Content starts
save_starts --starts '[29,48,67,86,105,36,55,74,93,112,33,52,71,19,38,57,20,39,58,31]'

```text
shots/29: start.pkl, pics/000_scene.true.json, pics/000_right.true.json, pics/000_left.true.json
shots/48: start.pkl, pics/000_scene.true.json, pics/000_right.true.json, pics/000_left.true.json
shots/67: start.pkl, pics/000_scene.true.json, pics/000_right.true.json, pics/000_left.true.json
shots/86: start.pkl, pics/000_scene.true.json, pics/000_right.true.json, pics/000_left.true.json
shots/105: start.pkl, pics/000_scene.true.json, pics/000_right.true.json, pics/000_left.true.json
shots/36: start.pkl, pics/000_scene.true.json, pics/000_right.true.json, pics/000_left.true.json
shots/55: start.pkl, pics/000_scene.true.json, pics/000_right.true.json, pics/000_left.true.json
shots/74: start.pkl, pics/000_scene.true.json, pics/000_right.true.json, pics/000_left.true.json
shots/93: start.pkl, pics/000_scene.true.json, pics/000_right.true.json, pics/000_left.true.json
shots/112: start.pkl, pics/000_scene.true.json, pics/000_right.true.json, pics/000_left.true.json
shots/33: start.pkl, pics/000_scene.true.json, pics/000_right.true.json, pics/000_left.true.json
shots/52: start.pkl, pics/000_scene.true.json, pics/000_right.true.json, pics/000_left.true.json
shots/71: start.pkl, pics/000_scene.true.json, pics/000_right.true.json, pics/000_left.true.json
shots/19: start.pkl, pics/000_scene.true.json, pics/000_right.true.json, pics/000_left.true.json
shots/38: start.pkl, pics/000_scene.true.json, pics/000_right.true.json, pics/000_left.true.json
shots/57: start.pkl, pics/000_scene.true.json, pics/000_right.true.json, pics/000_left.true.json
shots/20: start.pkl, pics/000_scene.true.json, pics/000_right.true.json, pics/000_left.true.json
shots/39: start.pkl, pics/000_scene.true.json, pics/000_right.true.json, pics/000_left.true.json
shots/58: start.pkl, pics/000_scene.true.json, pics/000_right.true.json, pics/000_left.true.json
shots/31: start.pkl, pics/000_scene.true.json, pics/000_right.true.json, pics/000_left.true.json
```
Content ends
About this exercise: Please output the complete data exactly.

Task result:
save_starts --starts '[29,48,67,86,105,36,55,74,93,112,33,52,71,19,38,57,20,39,58,31]'

```text
shots/29: start.pkl, pics/000_scene.true.json, pics/000_right.true.json, pics/000_left.true.json
shots/48: start.pkl, pics/000_scene.true.json, pics/000_right.true.json, pics/000_left.true.json
shots/67: start.pkl, pics/000_scene.true.json, pics/000_right.true.json, pics/000_left.true.json
shots/86: start.pkl, pics/000_scene.true.json, pics/000_right.true.json, pics/000_left.true.json
shots/105: start.pkl, pics/000_scene.true.json, pics/000_right.true.json, pics/000_left.true.json
shots/36: start.pkl, pics/000_scene.true.json, pics/000_right.true.json, pics/000_left.true.json
shots/55: start.pkl, pics/000_scene.true.json, pics/000_right.true.json, pics/000_left.true.json
shots/74: start.pkl, pics/000_scene.true.json, pics/000_right.true.json, pics/000_left.true.json
shots/93: start.pkl, pics/000_scene.true.json, pics/000_right.true.json, pics/000_left.true.json
shots/112: start.pkl, pics/000_scene.true.json, pics/000_right.true.json, pics/000_left.true.json
shots/33: start.pkl, pics/000_scene.true.json, pics/000_right.true.json, pics/000_left.true.json
shots/52: start.pkl, pics/000_scene.true.json, pics/000_right.true.json, pics/000_left.true.json
shots/71: start.pkl, pics/000_scene.true.json, pics/000_right.true.json, pics/000_left.true.json
shots/19: start.pkl, pics/000_scene.true.json, pics/000_right.true.json, pics/000_left.true.json
shots/38: start.pkl, pics/000_scene.true.json, pics/000_right.true.json, pics/000_left.true.json
shots/57: start.pkl, pics/000_scene.true.json, pics/000_right.true.json, pics/000_left.true.json
shots/20: start.pkl, pics/000_scene.true.json, pics/000_right.true.json, pics/000_left.true.json
shots/39: start.pkl, pics/000_scene.true.json, pics/000_right.true.json, pics/000_left.true.json
shots/58: start.pkl, pics/000_scene.true.json, pics/000_right.true.json, pics/000_left.true.json
shots/31: start.pkl, pics/000_scene.true.json, pics/000_right.true.json, pics/000_left.true.json
```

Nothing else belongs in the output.